How CT Scans Are Having a Big Impact on the Industrial Sector’s Success
Human innovation and invention is one of the greatest things about our species. Not only do we create new tools, machines, thought processes, and more that help our society run smoother and at a greater pace, but we can adapt our existing materials to do different tasks or assist us in other ways. The computerized tomography scan (known best as CT scans) is one such example of this. Although they were first predominantly used in the medical field, industrial CT scanning and X-ray inspection services through computed tomography have become essential to major industrial companies. They can do everything from running wall thickness analysis to checking for defects or imperfections in products, and so much more. However, the average person may not know too much about the industrial CT scan and how it evolved from being primarily used in medicine to its current form.

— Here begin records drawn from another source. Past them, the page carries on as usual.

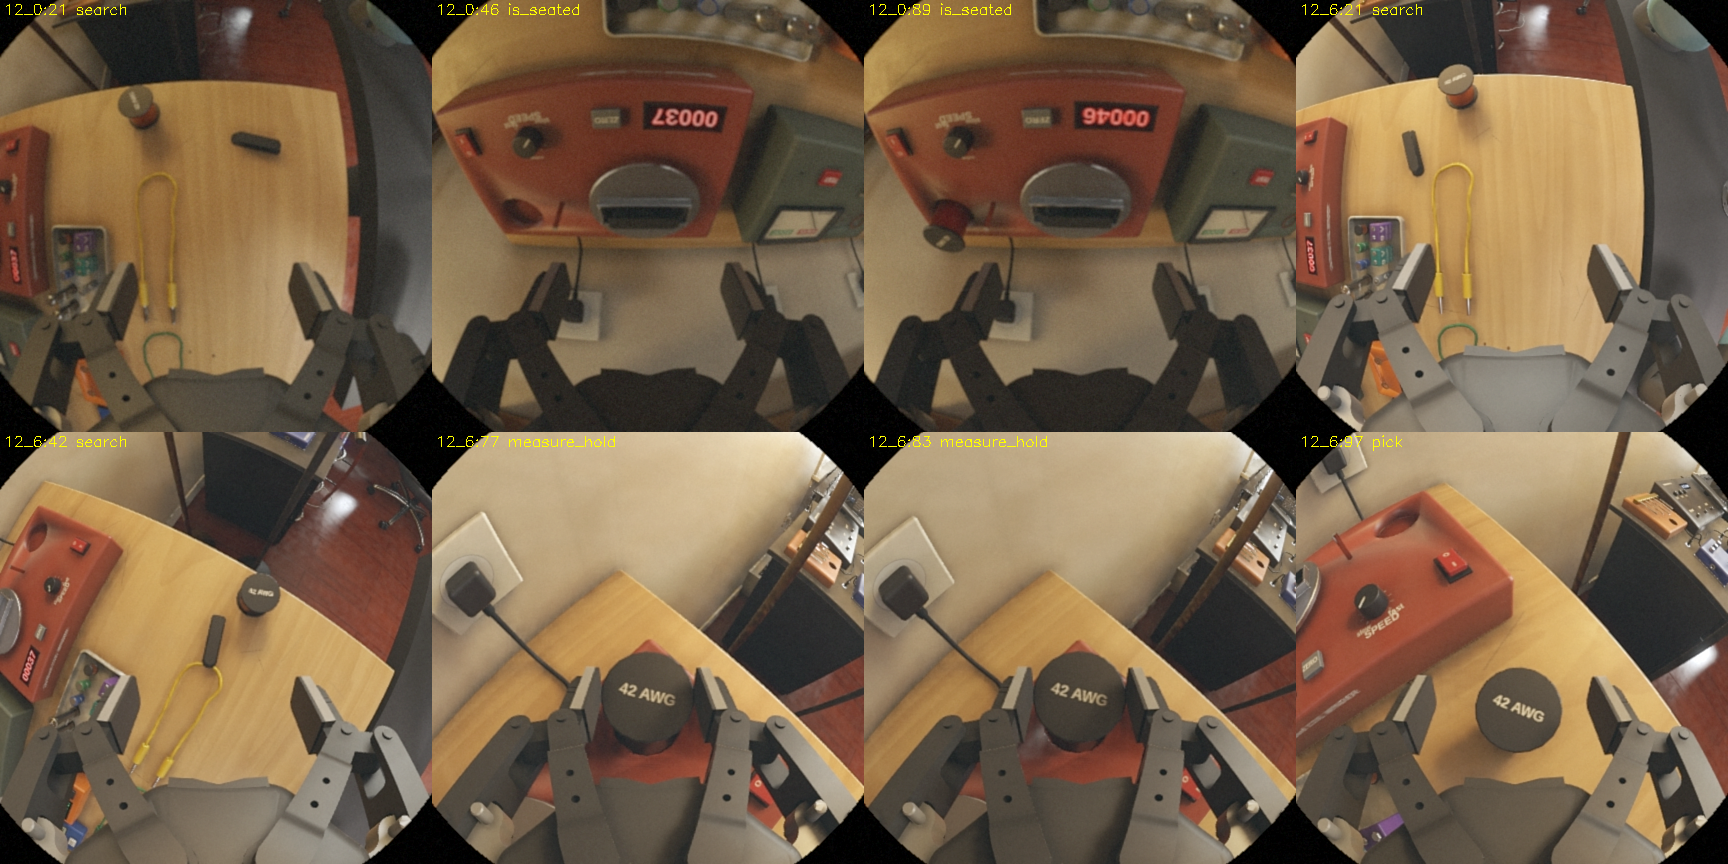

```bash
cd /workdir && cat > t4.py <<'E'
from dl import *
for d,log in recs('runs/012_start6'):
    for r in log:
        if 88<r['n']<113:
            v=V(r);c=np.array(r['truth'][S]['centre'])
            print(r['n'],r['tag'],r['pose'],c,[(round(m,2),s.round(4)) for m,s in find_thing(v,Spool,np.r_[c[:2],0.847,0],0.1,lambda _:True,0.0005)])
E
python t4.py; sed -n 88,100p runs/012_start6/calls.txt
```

Computerized Tomography? What Does That Even Mean?
Put more simply, computerized tomography is the process under which a computer collects data from a series of X-ray images that show structures inside a human, animal, or other object’s body and converts them into a picture we can see on a computer monitor. Tomography simply means how a 2-D image of a slice or section is generated through a 3-D object.
Where Did CT Scans Begin?
CT scans are actually not that old — they were first invented in 1972, thanks to a British engineer and a South African-born physicist. Godfrey Hounsfield of EMI Laboratories, England and Allan Cormack of Tufts University, Massachusetts were the inventors of the CT scan (and were later given a Nobel Peace Prize for their contribution to medicine and science for their efforts). The first clinical CT scanners went public between 1974 and 1976 and originally focused on just head imaging. In 1976 though, “whole body” systems that had larger openings for patients became available. By 1980, CT was more readily available to everyone and today, there are around 6,000 CT scanners in the United States and around 30,000 all around the world.
Although today, wall thickness analysis can be run by a CT scanner in the blink of an eye, the first CT scanner that Hounsfield developed took several hours to get raw data for one scan (or “slice) and it took days to reconstruct just one image from the raw data. Today, multi-slice CT systems can get four slices of data in around 350 ms and construct an image from millions of raw data points in under a second. How’s that for improvement?
Why Are CT Scans So Popular in the Industrial Sector?
CT scans are letting industrial companies carry out product inspection (such as wall thickness analysis) and other innovations such as reverse engineering with greater ease and fewer costs. Using the CT scanning process means that customers cut down their new product inspection and failure analysis costs by anywhere from 25-75%, as compared to using existing technology. Furthermore, it’s a fast-moving field, so companies are interested in seeing how quickly it can change their existing processes and routines. Years ago, it would take hours to generate just a few CT slices, but today complete 3D models with billions of voxels can be constructed in a matter of seconds. Fields such as 3D reverse engineering, rapid prototyping, 3D metrology, and far more are fairly giddy at the possibilities CT scanning is opening up.
Furthermore, applications like wall thickness analysis or making sure products adhere to industry standard is made simpler. A number of predetermined GDandT (geometric dimensioning and tolerance) points can be checked at one time to make sure they’re meeting PPAP (production part approval process) requirements. And the accuracy of the CT scanning equipment is anywhere from 5-200 microns, dependent on part size and density. Plus, parts that are small as .55 in length to parts that are as big as 660 mm in diameter to parts that are x 1m in length can be digitally X-rayed!
When we look at the history of CT scans, it’s amazing how far we’ve come in under 50 years with its application! In years to come, the technology may develop even further and faster.